Come hanno fatto Peeta e Katniss a ritrovarsi? Che ne è stato di Gale? E degli altri?
L'ho immaginato così.
[Dal primo capitolo]
Vorrei dirgli che se se andasse per me sarebbe la fine: smetterei di alzarmi dal letto, di lavarmi, di mangiare, di vivere. Sopravvivrei, certo, perché incapace di uccidermi per via del debito che sento nei confronti di tutte le persone che hanno perso la propria vita per salvare la mia, ma questa non sarebbe una vita degna di essere vissuta.
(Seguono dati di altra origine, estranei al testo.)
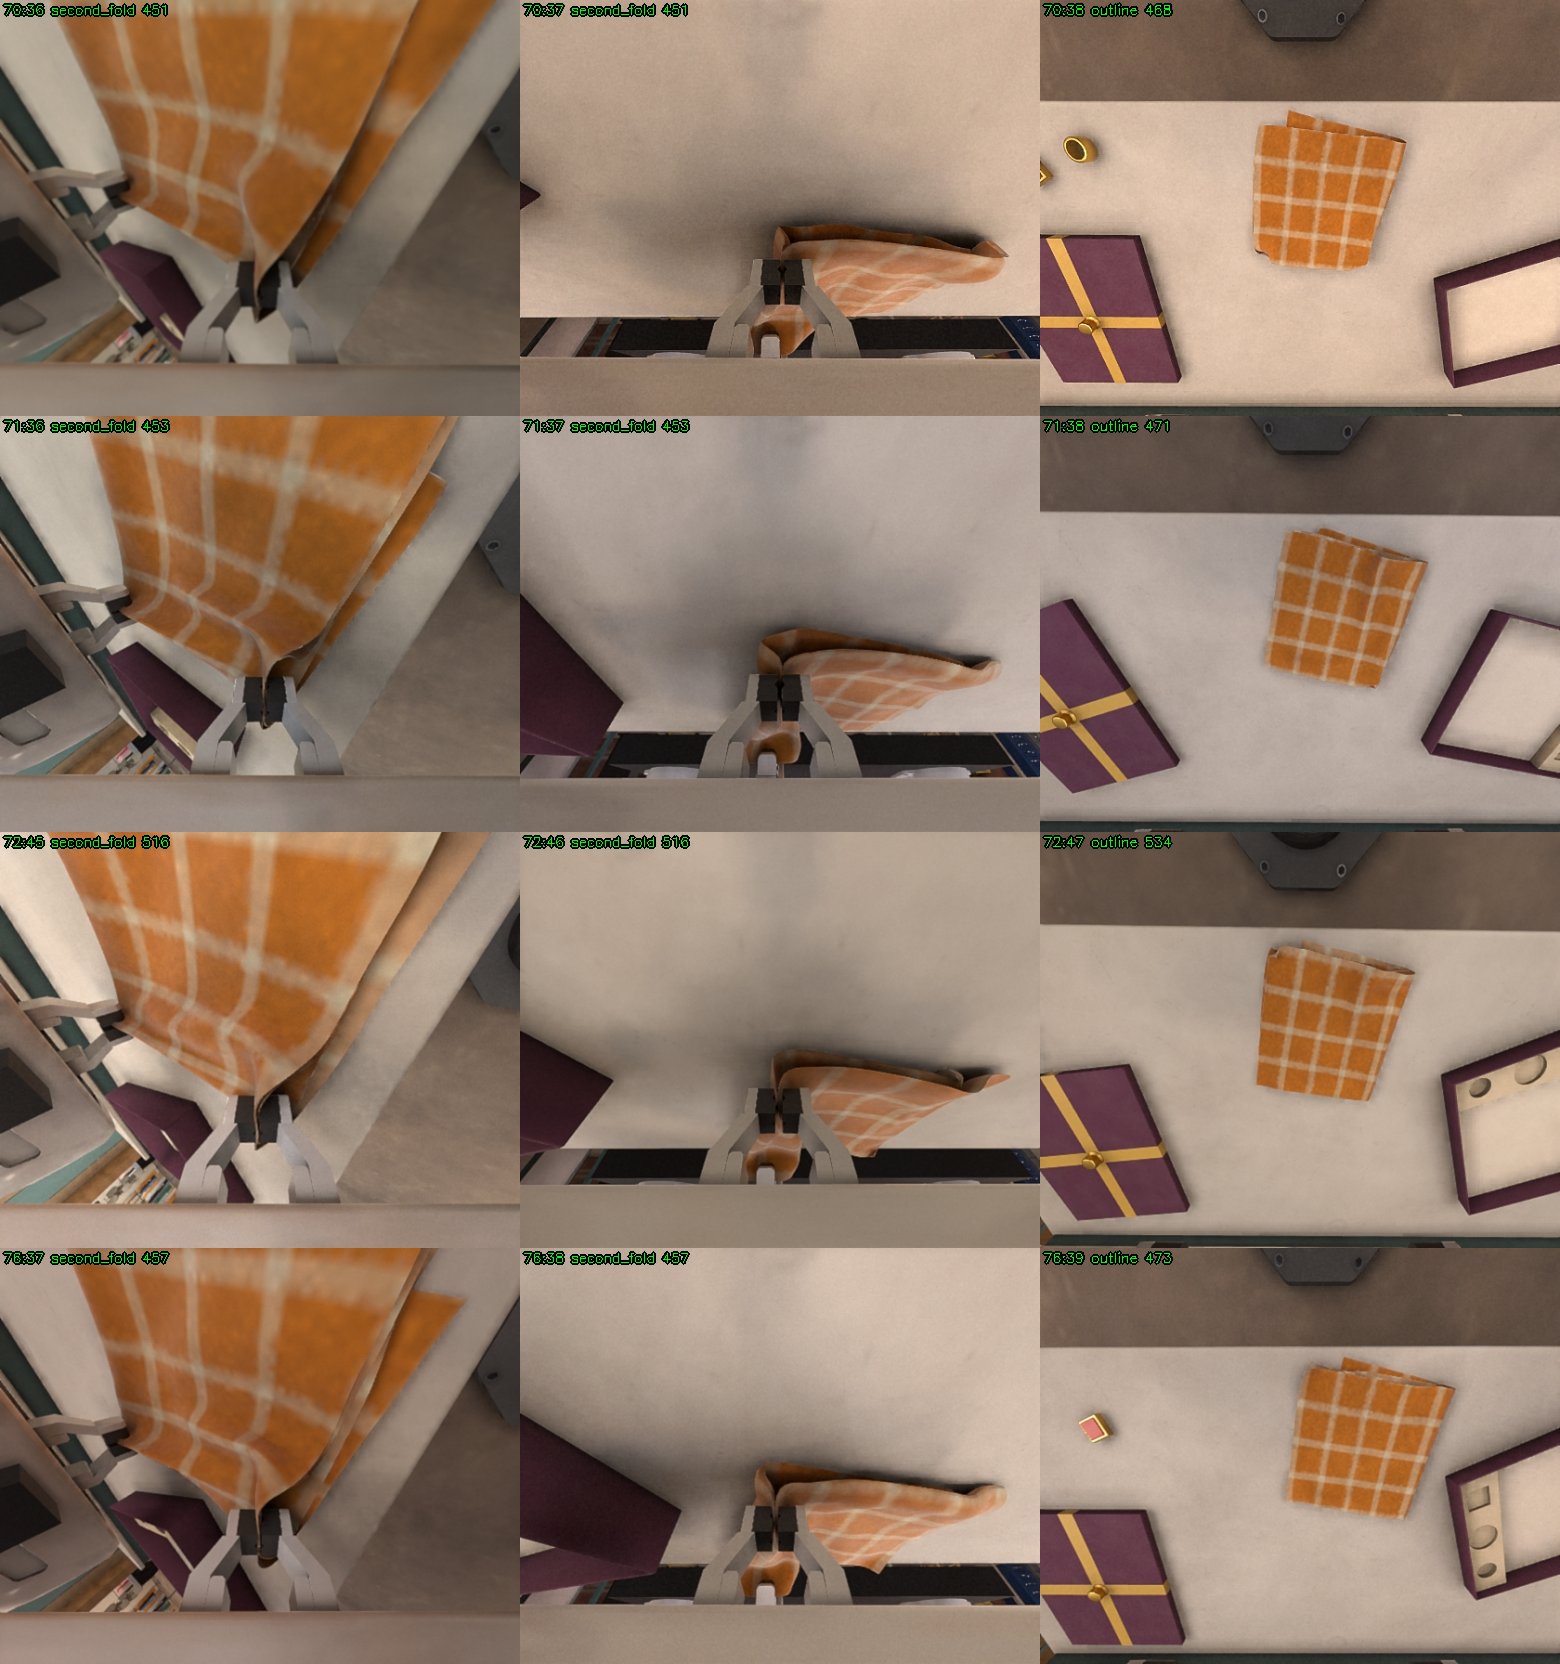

Vorrei dirgli che quando ha piantato le primule avevo creduto che fosse tornato da me, che avevo pensato che forse le cose sarebbero potute andare, se non bene, almeno meglio di come andavano prima. Ma non so farlo. Io non so parlare, non so esprimere i miei sentimenti, era lui che smuoveva le folle con le sue parole. Così rimango lì, a fissarlo, mentre lo vedo scrutarmi l’anima attraverso gli occhi.
“Ho capito”, dice. Ed io non ho idea di cosa abbia capito, ma dopo averlo detto mi stringe a sé e a me basta questo: è una promessa, significa “resterò, nonostante tutto”.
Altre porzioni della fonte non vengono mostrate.